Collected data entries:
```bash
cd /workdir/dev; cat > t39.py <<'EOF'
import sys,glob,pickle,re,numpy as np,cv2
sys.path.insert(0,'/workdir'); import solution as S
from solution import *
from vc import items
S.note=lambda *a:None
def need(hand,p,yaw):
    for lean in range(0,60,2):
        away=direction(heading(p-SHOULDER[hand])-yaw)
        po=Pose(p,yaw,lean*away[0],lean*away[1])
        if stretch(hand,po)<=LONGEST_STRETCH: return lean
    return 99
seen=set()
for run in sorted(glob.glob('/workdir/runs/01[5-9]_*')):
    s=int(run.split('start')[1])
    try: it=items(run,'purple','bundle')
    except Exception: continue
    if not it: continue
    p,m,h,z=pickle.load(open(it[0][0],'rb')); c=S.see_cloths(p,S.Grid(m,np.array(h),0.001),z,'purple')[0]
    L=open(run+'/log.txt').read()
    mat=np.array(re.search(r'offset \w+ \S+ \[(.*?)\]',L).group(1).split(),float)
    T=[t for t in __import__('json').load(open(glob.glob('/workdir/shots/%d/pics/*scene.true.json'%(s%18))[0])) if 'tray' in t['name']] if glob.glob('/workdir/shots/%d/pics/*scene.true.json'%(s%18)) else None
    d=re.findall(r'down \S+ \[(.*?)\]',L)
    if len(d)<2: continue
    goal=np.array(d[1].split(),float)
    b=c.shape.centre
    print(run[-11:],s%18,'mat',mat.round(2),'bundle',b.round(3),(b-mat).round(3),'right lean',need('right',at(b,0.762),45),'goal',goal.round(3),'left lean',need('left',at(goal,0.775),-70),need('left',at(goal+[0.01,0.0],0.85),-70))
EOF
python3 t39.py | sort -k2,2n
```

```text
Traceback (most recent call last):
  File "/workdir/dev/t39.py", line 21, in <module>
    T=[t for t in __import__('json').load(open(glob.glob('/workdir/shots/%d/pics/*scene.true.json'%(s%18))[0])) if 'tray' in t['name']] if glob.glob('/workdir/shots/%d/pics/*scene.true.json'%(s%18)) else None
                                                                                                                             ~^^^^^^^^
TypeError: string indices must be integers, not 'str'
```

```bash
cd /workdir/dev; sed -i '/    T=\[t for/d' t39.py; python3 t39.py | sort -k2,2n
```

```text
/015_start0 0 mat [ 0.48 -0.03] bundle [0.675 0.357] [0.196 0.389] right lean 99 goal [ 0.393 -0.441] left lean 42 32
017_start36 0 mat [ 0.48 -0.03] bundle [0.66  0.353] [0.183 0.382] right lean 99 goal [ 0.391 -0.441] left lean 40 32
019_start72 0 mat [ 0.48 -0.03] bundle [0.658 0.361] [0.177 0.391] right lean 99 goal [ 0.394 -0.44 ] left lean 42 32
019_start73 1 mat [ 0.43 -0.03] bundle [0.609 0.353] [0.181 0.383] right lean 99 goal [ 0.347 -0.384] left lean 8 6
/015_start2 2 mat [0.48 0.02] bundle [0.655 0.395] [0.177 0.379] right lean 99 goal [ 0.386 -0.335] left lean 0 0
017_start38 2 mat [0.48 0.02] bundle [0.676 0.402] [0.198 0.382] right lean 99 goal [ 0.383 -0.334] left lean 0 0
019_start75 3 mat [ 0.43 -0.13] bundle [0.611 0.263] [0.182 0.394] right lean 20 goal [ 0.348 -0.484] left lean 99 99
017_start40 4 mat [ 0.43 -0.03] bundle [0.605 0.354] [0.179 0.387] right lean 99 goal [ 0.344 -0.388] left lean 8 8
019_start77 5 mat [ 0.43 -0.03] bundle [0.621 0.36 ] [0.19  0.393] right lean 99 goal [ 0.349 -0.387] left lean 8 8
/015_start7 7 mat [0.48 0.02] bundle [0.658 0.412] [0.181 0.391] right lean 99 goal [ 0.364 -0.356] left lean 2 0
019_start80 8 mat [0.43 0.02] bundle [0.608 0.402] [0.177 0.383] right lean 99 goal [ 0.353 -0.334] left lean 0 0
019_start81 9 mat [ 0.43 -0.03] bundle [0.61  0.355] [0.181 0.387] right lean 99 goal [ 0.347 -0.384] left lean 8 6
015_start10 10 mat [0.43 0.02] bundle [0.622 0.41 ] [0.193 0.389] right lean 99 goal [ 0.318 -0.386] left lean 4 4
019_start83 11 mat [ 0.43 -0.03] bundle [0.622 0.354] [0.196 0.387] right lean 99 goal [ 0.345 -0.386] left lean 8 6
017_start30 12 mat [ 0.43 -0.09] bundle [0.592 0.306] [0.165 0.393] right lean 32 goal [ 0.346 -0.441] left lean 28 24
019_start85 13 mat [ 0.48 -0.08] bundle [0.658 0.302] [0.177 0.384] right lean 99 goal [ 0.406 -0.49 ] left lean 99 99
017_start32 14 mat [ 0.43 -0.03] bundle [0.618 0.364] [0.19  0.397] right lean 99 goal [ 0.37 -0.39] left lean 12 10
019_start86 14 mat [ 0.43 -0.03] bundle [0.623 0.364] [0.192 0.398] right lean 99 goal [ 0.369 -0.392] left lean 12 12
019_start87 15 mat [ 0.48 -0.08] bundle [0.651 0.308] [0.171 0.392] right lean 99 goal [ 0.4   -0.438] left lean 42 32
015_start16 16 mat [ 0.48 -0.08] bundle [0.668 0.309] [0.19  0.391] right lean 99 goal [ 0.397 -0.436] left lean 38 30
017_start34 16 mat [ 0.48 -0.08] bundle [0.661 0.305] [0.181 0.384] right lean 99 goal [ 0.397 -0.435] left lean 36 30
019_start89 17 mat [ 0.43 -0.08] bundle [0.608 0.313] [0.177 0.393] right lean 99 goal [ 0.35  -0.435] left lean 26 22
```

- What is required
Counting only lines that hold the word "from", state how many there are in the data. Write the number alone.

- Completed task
2